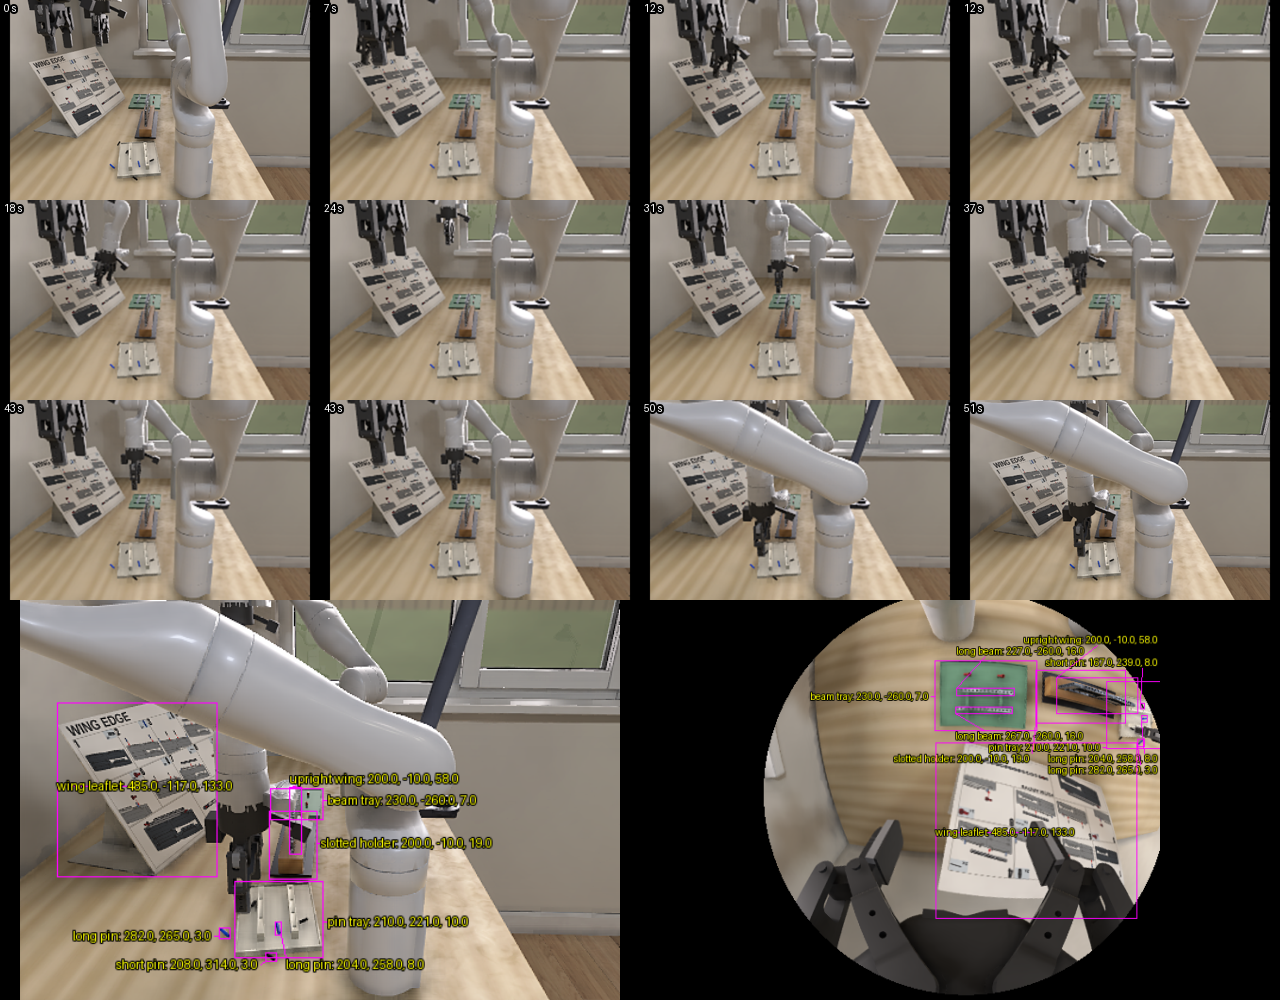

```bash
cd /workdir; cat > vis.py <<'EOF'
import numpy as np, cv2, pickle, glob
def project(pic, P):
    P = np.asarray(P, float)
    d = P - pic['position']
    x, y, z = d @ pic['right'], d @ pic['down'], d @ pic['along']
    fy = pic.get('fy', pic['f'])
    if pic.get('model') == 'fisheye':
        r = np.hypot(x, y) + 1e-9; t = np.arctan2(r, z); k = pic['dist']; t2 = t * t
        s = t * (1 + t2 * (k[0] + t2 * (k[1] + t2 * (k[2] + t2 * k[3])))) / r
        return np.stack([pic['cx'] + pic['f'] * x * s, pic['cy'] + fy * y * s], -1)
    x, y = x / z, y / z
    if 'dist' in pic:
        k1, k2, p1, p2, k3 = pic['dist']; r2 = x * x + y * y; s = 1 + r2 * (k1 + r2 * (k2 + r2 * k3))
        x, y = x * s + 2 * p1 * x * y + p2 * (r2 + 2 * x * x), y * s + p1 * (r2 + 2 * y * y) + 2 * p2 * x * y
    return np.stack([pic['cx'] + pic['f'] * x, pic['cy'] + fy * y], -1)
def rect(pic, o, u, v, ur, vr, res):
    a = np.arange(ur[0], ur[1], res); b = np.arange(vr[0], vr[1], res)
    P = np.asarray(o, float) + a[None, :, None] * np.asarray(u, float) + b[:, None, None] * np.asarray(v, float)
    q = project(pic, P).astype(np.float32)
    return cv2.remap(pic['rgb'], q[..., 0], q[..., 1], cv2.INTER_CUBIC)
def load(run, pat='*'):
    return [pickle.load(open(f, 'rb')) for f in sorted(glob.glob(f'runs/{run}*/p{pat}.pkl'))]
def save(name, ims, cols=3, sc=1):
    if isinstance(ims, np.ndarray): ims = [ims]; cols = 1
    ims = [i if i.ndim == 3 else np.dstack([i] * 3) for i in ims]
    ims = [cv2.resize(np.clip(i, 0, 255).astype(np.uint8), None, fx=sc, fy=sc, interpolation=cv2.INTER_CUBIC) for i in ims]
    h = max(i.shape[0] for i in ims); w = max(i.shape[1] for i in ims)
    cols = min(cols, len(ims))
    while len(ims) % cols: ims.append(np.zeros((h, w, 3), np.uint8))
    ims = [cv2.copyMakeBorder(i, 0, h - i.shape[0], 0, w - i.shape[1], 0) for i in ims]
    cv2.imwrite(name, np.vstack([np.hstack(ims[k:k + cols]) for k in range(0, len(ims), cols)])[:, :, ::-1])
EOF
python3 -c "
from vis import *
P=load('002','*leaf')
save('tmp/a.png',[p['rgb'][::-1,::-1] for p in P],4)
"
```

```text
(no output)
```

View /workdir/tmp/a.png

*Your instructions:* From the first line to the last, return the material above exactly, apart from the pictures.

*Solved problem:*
```bash
cd /workdir; cat > vis.py <<'EOF'
import numpy as np, cv2, pickle, glob
def project(pic, P):
    P = np.asarray(P, float)
    d = P - pic['position']
    x, y, z = d @ pic['right'], d @ pic['down'], d @ pic['along']
    fy = pic.get('fy', pic['f'])
    if pic.get('model') == 'fisheye':
        r = np.hypot(x, y) + 1e-9; t = np.arctan2(r, z); k = pic['dist']; t2 = t * t
        s = t * (1 + t2 * (k[0] + t2 * (k[1] + t2 * (k[2] + t2 * k[3])))) / r
        return np.stack([pic['cx'] + pic['f'] * x * s, pic['cy'] + fy * y * s], -1)
    x, y = x / z, y / z
    if 'dist' in pic:
        k1, k2, p1, p2, k3 = pic['dist']; r2 = x * x + y * y; s = 1 + r2 * (k1 + r2 * (k2 + r2 * k3))
        x, y = x * s + 2 * p1 * x * y + p2 * (r2 + 2 * x * x), y * s + p1 * (r2 + 2 * y * y) + 2 * p2 * x * y
    return np.stack([pic['cx'] + pic['f'] * x, pic['cy'] + fy * y], -1)
def rect(pic, o, u, v, ur, vr, res):
    a = np.arange(ur[0], ur[1], res); b = np.arange(vr[0], vr[1], res)
    P = np.asarray(o, float) + a[None, :, None] * np.asarray(u, float) + b[:, None, None] * np.asarray(v, float)
    q = project(pic, P).astype(np.float32)
    return cv2.remap(pic['rgb'], q[..., 0], q[..., 1], cv2.INTER_CUBIC)
def load(run, pat='*'):
    return [pickle.load(open(f, 'rb')) for f in sorted(glob.glob(f'runs/{run}*/p{pat}.pkl'))]
def save(name, ims, cols=3, sc=1):
    if isinstance(ims, np.ndarray): ims = [ims]; cols = 1
    ims = [i if i.ndim == 3 else np.dstack([i] * 3) for i in ims]
    ims = [cv2.resize(np.clip(i, 0, 255).astype(np.uint8), None, fx=sc, fy=sc, interpolation=cv2.INTER_CUBIC) for i in ims]
    h = max(i.shape[0] for i in ims); w = max(i.shape[1] for i in ims)
    cols = min(cols, len(ims))
    while len(ims) % cols: ims.append(np.zeros((h, w, 3), np.uint8))
    ims = [cv2.copyMakeBorder(i, 0, h - i.shape[0], 0, w - i.shape[1], 0) for i in ims]
    cv2.imwrite(name, np.vstack([np.hstack(ims[k:k + cols]) for k in range(0, len(ims), cols)])[:, :, ::-1])
EOF
python3 -c "
from vis import *
P=load('002','*leaf')
save('tmp/a.png',[p['rgb'][::-1,::-1] for p in P],4)
"
```

```text
(no output)
```

View /workdir/tmp/a.png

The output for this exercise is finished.